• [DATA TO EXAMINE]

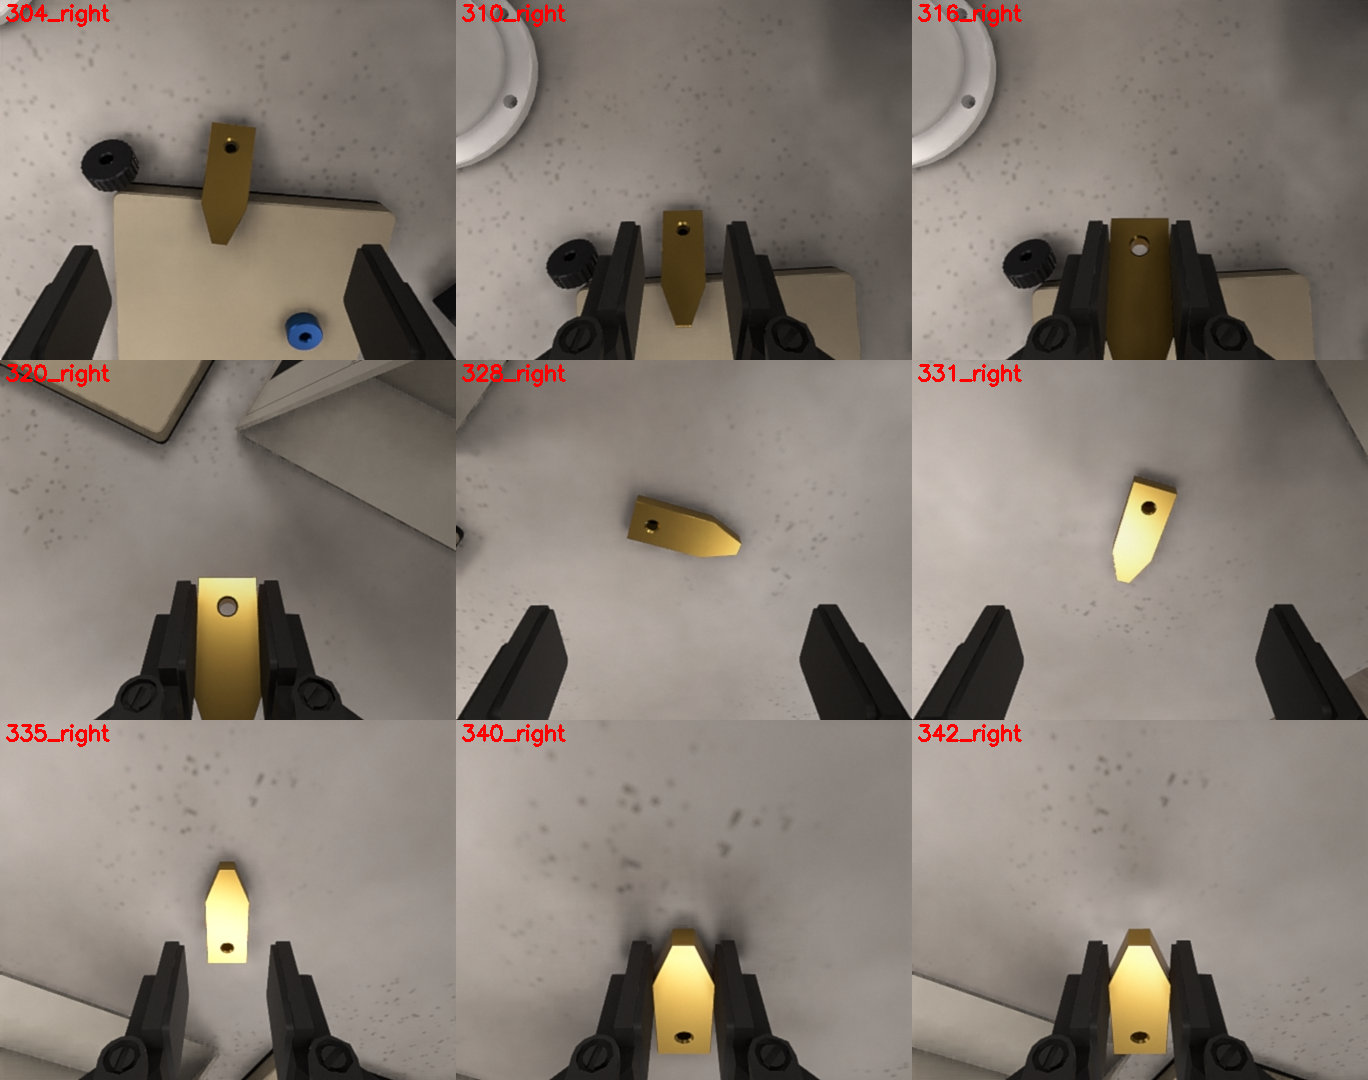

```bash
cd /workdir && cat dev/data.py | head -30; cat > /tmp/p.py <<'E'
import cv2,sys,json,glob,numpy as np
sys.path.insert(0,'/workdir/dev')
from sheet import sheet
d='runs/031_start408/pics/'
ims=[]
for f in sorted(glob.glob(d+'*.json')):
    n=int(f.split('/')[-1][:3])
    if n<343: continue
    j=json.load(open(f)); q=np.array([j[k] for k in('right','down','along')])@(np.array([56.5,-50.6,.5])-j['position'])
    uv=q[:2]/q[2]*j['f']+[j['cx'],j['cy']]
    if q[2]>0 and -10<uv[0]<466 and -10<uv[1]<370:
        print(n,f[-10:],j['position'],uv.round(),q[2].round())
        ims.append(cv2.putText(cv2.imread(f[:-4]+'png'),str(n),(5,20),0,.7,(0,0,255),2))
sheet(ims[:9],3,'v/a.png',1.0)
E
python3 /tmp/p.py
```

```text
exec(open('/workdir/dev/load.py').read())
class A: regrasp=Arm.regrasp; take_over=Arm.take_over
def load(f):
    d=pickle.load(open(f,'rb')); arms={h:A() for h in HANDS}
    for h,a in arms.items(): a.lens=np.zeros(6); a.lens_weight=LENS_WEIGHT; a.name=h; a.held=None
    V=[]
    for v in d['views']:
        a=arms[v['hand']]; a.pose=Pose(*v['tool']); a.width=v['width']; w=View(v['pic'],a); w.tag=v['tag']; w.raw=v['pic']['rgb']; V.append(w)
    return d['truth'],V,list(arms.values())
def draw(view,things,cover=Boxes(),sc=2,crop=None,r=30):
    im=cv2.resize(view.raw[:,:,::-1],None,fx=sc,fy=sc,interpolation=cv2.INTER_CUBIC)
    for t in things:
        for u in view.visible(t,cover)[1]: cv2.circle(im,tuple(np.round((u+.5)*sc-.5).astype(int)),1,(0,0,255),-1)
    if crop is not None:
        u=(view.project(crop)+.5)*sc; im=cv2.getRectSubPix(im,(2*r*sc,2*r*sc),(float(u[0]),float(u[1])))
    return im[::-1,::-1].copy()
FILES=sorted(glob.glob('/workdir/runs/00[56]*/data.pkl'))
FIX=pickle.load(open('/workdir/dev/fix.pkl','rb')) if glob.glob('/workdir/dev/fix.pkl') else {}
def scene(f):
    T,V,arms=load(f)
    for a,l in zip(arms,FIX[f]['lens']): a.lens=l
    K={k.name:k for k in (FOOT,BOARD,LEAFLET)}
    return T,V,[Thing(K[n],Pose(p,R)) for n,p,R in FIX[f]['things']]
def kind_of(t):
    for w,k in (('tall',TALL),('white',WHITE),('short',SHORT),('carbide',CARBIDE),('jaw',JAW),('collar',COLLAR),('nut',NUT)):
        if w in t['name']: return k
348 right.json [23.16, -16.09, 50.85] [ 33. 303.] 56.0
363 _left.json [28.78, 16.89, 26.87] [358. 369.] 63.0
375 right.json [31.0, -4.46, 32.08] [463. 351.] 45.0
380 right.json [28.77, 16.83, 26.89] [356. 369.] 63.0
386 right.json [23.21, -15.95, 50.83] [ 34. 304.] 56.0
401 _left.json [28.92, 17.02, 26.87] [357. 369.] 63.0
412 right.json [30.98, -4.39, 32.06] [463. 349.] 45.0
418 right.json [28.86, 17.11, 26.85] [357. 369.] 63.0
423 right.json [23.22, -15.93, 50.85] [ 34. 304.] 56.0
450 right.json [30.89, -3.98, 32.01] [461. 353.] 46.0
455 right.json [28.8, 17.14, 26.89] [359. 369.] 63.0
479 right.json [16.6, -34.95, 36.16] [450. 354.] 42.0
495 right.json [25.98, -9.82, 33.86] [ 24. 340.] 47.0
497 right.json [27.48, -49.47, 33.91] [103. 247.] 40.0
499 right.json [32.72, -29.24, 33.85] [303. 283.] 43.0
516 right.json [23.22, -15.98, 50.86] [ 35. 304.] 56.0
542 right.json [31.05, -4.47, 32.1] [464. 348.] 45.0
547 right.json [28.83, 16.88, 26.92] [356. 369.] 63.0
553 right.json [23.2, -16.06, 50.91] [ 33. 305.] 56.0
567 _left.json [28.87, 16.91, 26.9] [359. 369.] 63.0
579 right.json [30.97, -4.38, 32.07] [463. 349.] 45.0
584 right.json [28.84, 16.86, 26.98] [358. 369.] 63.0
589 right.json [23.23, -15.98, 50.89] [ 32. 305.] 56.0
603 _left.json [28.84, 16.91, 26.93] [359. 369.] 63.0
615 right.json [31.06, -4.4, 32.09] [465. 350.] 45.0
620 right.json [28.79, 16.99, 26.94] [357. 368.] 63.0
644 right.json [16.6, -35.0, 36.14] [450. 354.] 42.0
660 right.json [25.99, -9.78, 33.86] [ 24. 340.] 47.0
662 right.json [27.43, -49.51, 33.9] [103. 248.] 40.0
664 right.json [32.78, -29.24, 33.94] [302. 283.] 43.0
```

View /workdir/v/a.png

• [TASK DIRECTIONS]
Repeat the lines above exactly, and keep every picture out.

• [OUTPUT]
```bash
cd /workdir && cat dev/data.py | head -30; cat > /tmp/p.py <<'E'
import cv2,sys,json,glob,numpy as np
sys.path.insert(0,'/workdir/dev')
from sheet import sheet
d='runs/031_start408/pics/'
ims=[]
for f in sorted(glob.glob(d+'*.json')):
    n=int(f.split('/')[-1][:3])
    if n<343: continue
    j=json.load(open(f)); q=np.array([j[k] for k in('right','down','along')])@(np.array([56.5,-50.6,.5])-j['position'])
    uv=q[:2]/q[2]*j['f']+[j['cx'],j['cy']]
    if q[2]>0 and -10<uv[0]<466 and -10<uv[1]<370:
        print(n,f[-10:],j['position'],uv.round(),q[2].round())
        ims.append(cv2.putText(cv2.imread(f[:-4]+'png'),str(n),(5,20),0,.7,(0,0,255),2))
sheet(ims[:9],3,'v/a.png',1.0)
E
python3 /tmp/p.py
```

```text
exec(open('/workdir/dev/load.py').read())
class A: regrasp=Arm.regrasp; take_over=Arm.take_over
def load(f):
    d=pickle.load(open(f,'rb')); arms={h:A() for h in HANDS}
    for h,a in arms.items(): a.lens=np.zeros(6); a.lens_weight=LENS_WEIGHT; a.name=h; a.held=None
    V=[]
    for v in d['views']:
        a=arms[v['hand']]; a.pose=Pose(*v['tool']); a.width=v['width']; w=View(v['pic'],a); w.tag=v['tag']; w.raw=v['pic']['rgb']; V.append(w)
    return d['truth'],V,list(arms.values())
def draw(view,things,cover=Boxes(),sc=2,crop=None,r=30):
    im=cv2.resize(view.raw[:,:,::-1],None,fx=sc,fy=sc,interpolation=cv2.INTER_CUBIC)
    for t in things:
        for u in view.visible(t,cover)[1]: cv2.circle(im,tuple(np.round((u+.5)*sc-.5).astype(int)),1,(0,0,255),-1)
    if crop is not None:
        u=(view.project(crop)+.5)*sc; im=cv2.getRectSubPix(im,(2*r*sc,2*r*sc),(float(u[0]),float(u[1])))
    return im[::-1,::-1].copy()
FILES=sorted(glob.glob('/workdir/runs/00[56]*/data.pkl'))
FIX=pickle.load(open('/workdir/dev/fix.pkl','rb')) if glob.glob('/workdir/dev/fix.pkl') else {}
def scene(f):
    T,V,arms=load(f)
    for a,l in zip(arms,FIX[f]['lens']): a.lens=l
    K={k.name:k for k in (FOOT,BOARD,LEAFLET)}
    return T,V,[Thing(K[n],Pose(p,R)) for n,p,R in FIX[f]['things']]
def kind_of(t):
    for w,k in (('tall',TALL),('white',WHITE),('short',SHORT),('carbide',CARBIDE),('jaw',JAW),('collar',COLLAR),('nut',NUT)):
        if w in t['name']: return k
348 right.json [23.16, -16.09, 50.85] [ 33. 303.] 56.0
363 _left.json [28.78, 16.89, 26.87] [358. 369.] 63.0
375 right.json [31.0, -4.46, 32.08] [463. 351.] 45.0
380 right.json [28.77, 16.83, 26.89] [356. 369.] 63.0
386 right.json [23.21, -15.95, 50.83] [ 34. 304.] 56.0
401 _left.json [28.92, 17.02, 26.87] [357. 369.] 63.0
412 right.json [30.98, -4.39, 32.06] [463. 349.] 45.0
418 right.json [28.86, 17.11, 26.85] [357. 369.] 63.0
423 right.json [23.22, -15.93, 50.85] [ 34. 304.] 56.0
450 right.json [30.89, -3.98, 32.01] [461. 353.] 46.0
455 right.json [28.8, 17.14, 26.89] [359. 369.] 63.0
479 right.json [16.6, -34.95, 36.16] [450. 354.] 42.0
495 right.json [25.98, -9.82, 33.86] [ 24. 340.] 47.0
497 right.json [27.48, -49.47, 33.91] [103. 247.] 40.0
499 right.json [32.72, -29.24, 33.85] [303. 283.] 43.0
516 right.json [23.22, -15.98, 50.86] [ 35. 304.] 56.0
542 right.json [31.05, -4.47, 32.1] [464. 348.] 45.0
547 right.json [28.83, 16.88, 26.92] [356. 369.] 63.0
553 right.json [23.2, -16.06, 50.91] [ 33. 305.] 56.0
567 _left.json [28.87, 16.91, 26.9] [359. 369.] 63.0
579 right.json [30.97, -4.38, 32.07] [463. 349.] 45.0
584 right.json [28.84, 16.86, 26.98] [358. 369.] 63.0
589 right.json [23.23, -15.98, 50.89] [ 32. 305.] 56.0
603 _left.json [28.84, 16.91, 26.93] [359. 369.] 63.0
615 right.json [31.06, -4.4, 32.09] [465. 350.] 45.0
620 right.json [28.79, 16.99, 26.94] [357. 368.] 63.0
644 right.json [16.6, -35.0, 36.14] [450. 354.] 42.0
660 right.json [25.99, -9.78, 33.86] [ 24. 340.] 47.0
662 right.json [27.43, -49.51, 33.9] [103. 248.] 40.0
664 right.json [32.78, -29.24, 33.94] [302. 283.] 43.0
```

View /workdir/v/a.png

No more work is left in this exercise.